The value of r ranges between -1 (inverted spectra) and +1 (identical spectra). This correlation coefficient r will be calculated into a percentage and reflects the similarity of the two spectra. The correlation coefficients in the range of 6500 cm-1~ 5500 cm-1 were used to illuminate whether the spectral preprocessing method can reduce the effect of crystallinity.

The samples with different crystallinity were added to the calibration set of the NIR universal quantitative model of ceftriaxone sodium for injection [17]. The PLS loading factors were compared to the spectrum of 100% crystallinity of ceftriaxone sodium.

Validation of functions to reduce artifact effects

The NIR quantitative model of cefuroxime sodium for injection shown in Table 1 was used to reconstruct some new models.
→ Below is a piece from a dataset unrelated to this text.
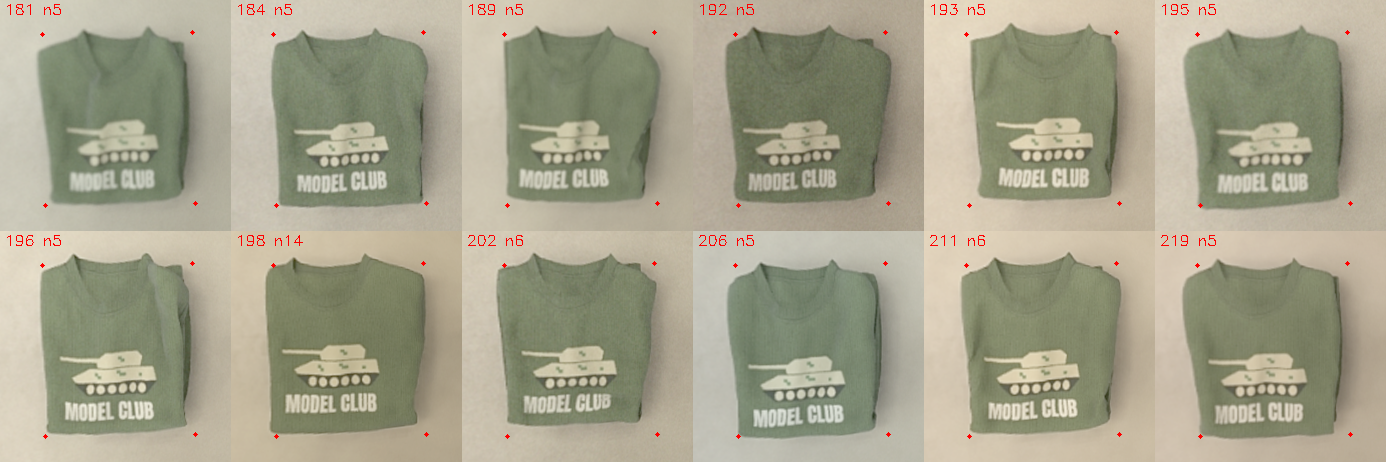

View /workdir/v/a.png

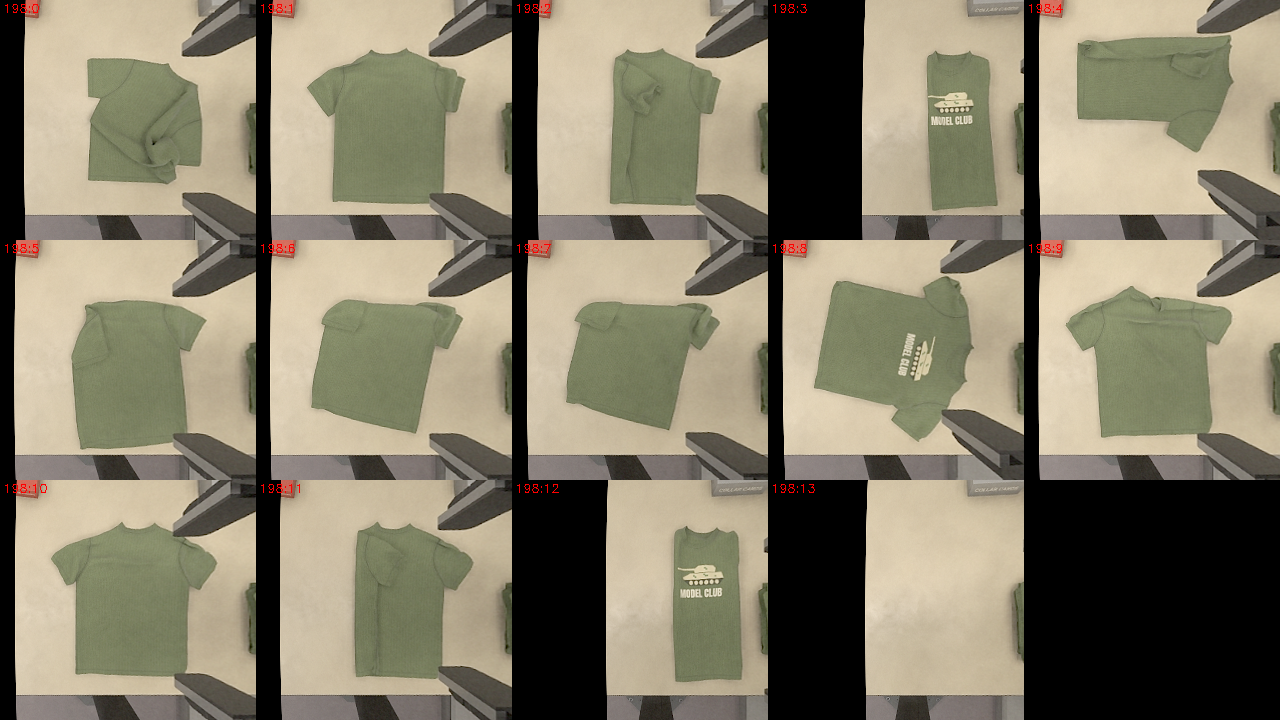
The calibration set, the wavelength range and the algorithm of the new models were as same as the original one, only the spectral preprocessing method was changed. One batch of cefuroxime sodium (content 91.7% with HPLC) was firstly put into 20 different ordinary commercial glass vials collected from market, measured the NIR spectra, and predicted their contents with these different new quantitative models. Then, the same batch of cefuroxime sodium was used to create three samples that differed in their particle size by passing it through a series of sieves. One sample passed through a sieve with an aperture size of 500 µm but not through a 180 µm sieve, the second passed through a 180 µm sieve but not through a 75 µm sieve, and the third passed through a 75 µm sieve but not through a 45 µm sieve. These were then put into the standard glass vials and the NIR spectra were measured and predicted their contents with the different new quantitative models. The root mean square error of prediction (RMSEP) was used to assess the effects of the preprocessing methods.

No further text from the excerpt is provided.